A dynamic model was proposed for the production of LLDPE, utilizing a serried reactor configuration in industrial scale. To serve this purpose, a well-mixed model was employed for both reactors, and a two-site kinetic model was considered for the heterogeneous Ziegler–Natta catalyst. These models contributed to a significant progress in our knowledge of the fundamental parameters of both reactors including monomer concentration, production rate, reactor temperature as well as polymer properties such as molecular weight distribution and polydispersity index.
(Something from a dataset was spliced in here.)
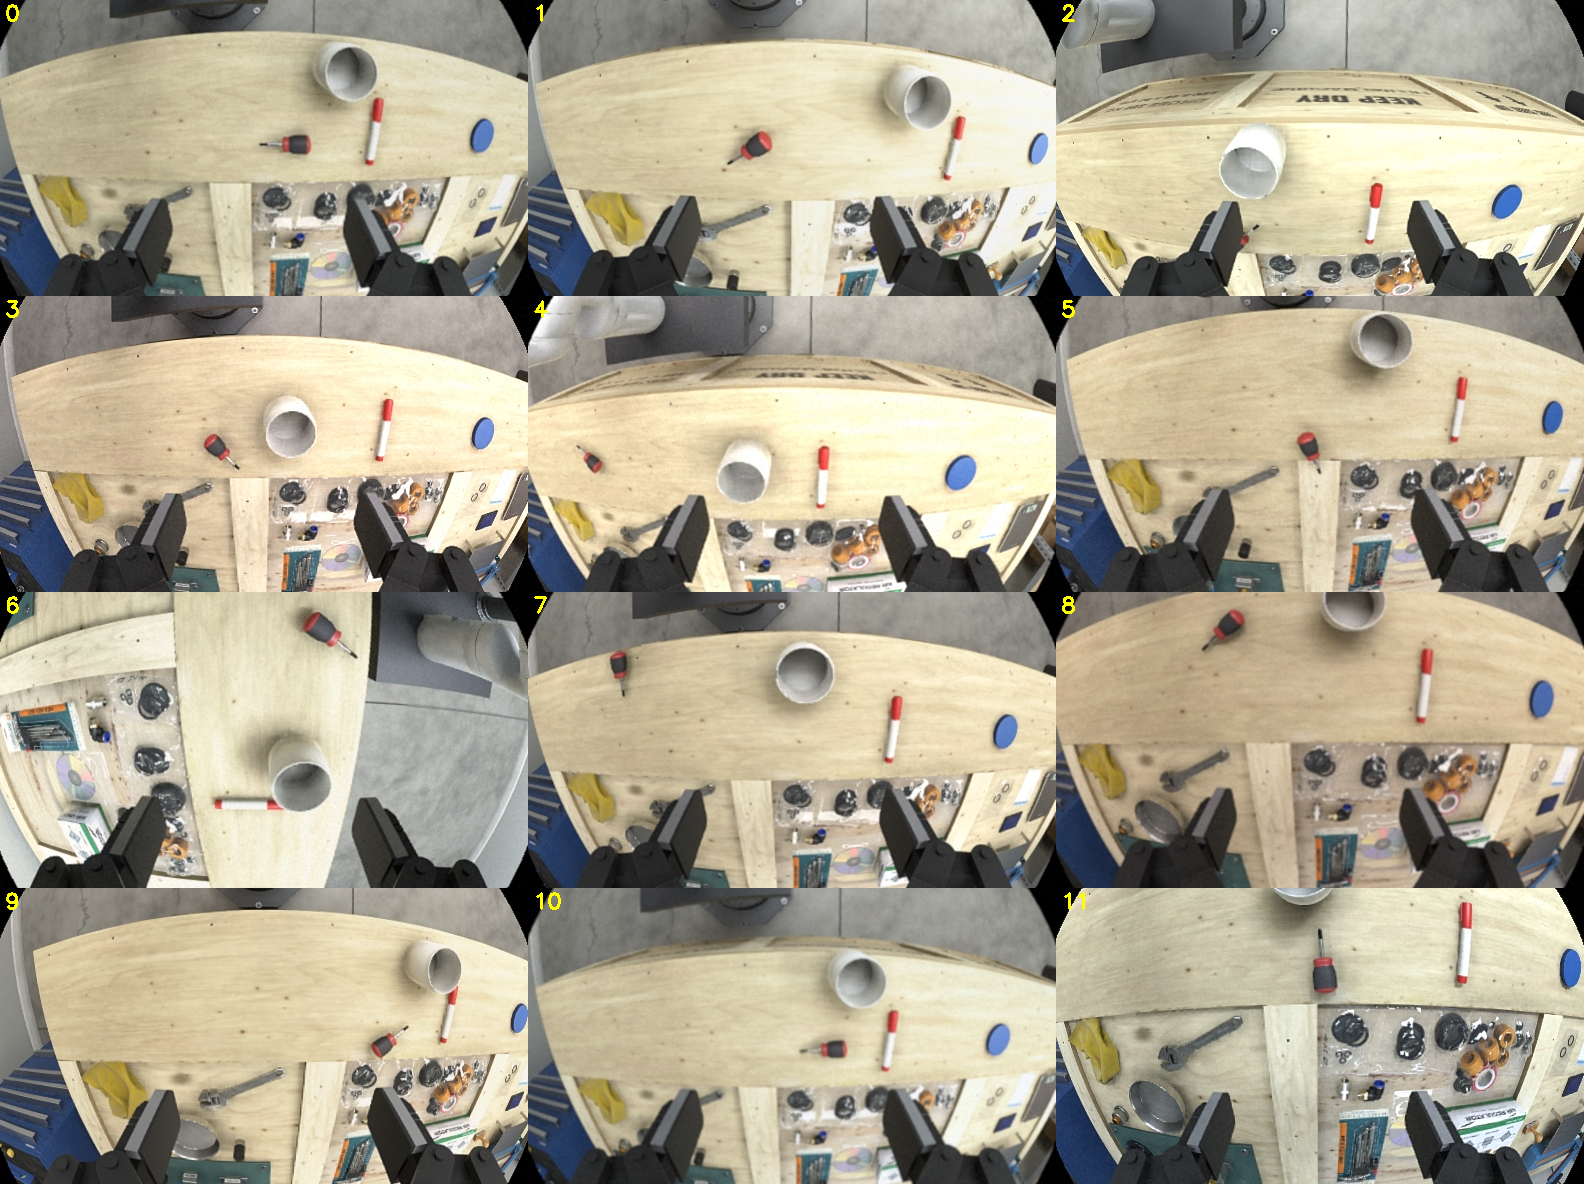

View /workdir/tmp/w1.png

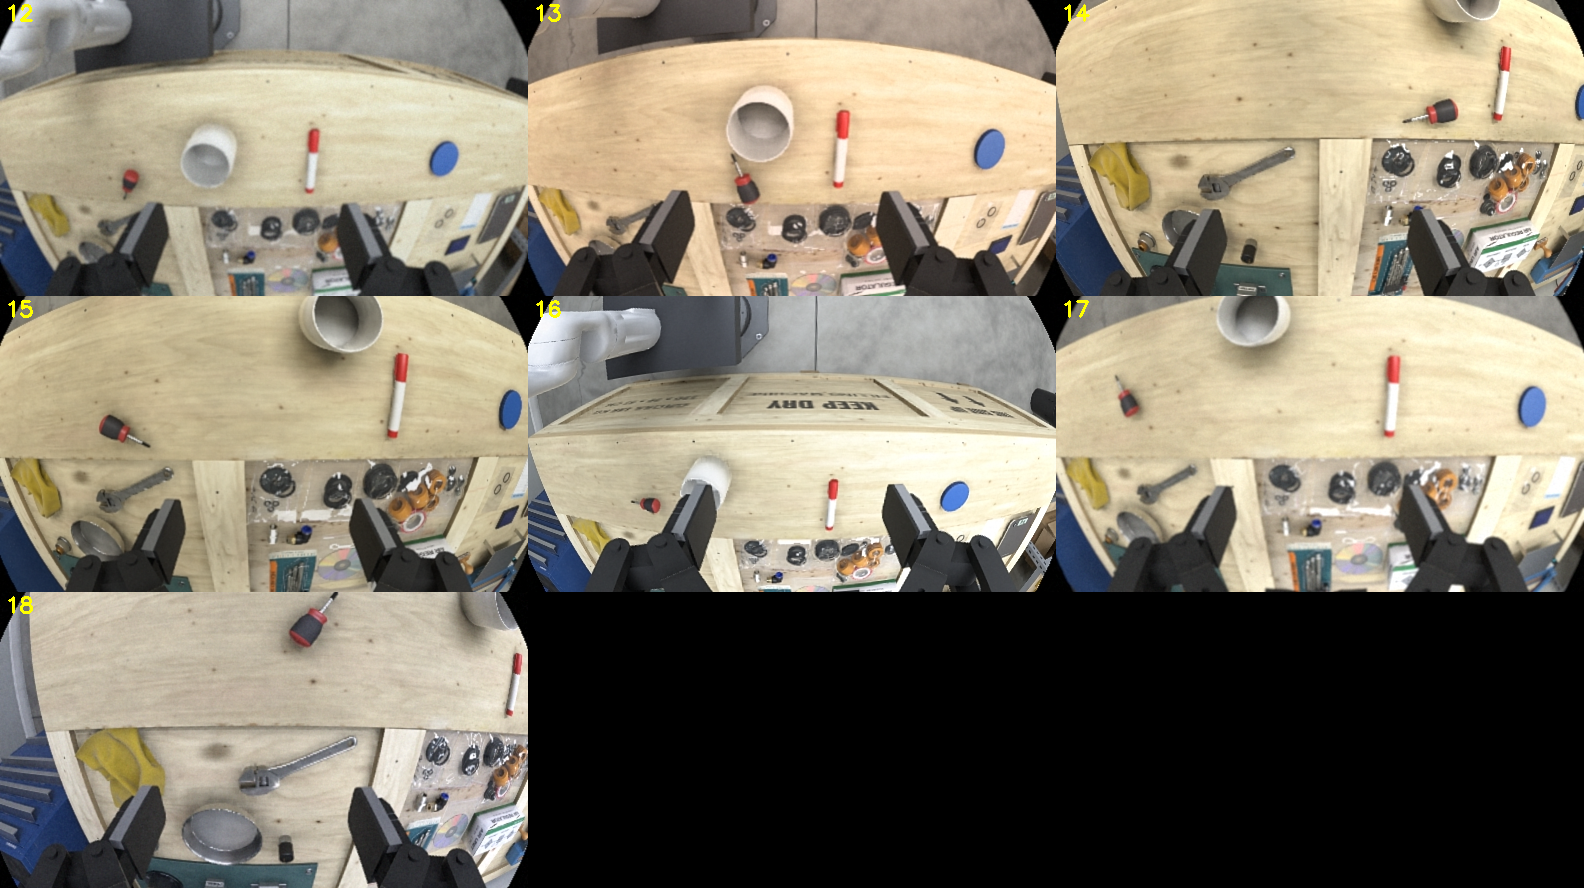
Model validation was investigated by comparing the actual plant data with the results in terms of MFI, and it was found to be satisfactory in this case. The effects of catalyst amount, monomer concentration and the catalyst active site distribution on reactor parameters and polymer properties were also surveyed in open-loop state. Based on the examination of the results obtained by our model, we can state that the presented model can be adopted as a predictive tool to study the reactor behavior in the presence of disturbances. The dynamic analysis of the open-loop system is employed to design a PID controller for adjusting the cooling water flow rate of heat exchangers and the reactor effluent flow rates to maintain the temperatures and the heights of each bed at their set points. For closed loop state, the model was modified for control purposes, and the dynamics of heat exchangers were taken into account. Also, the bed level of each reactor was considered as a variable. The suggested feedback closed-loop system has shown a good performance for load rejection in an acceptable period of time.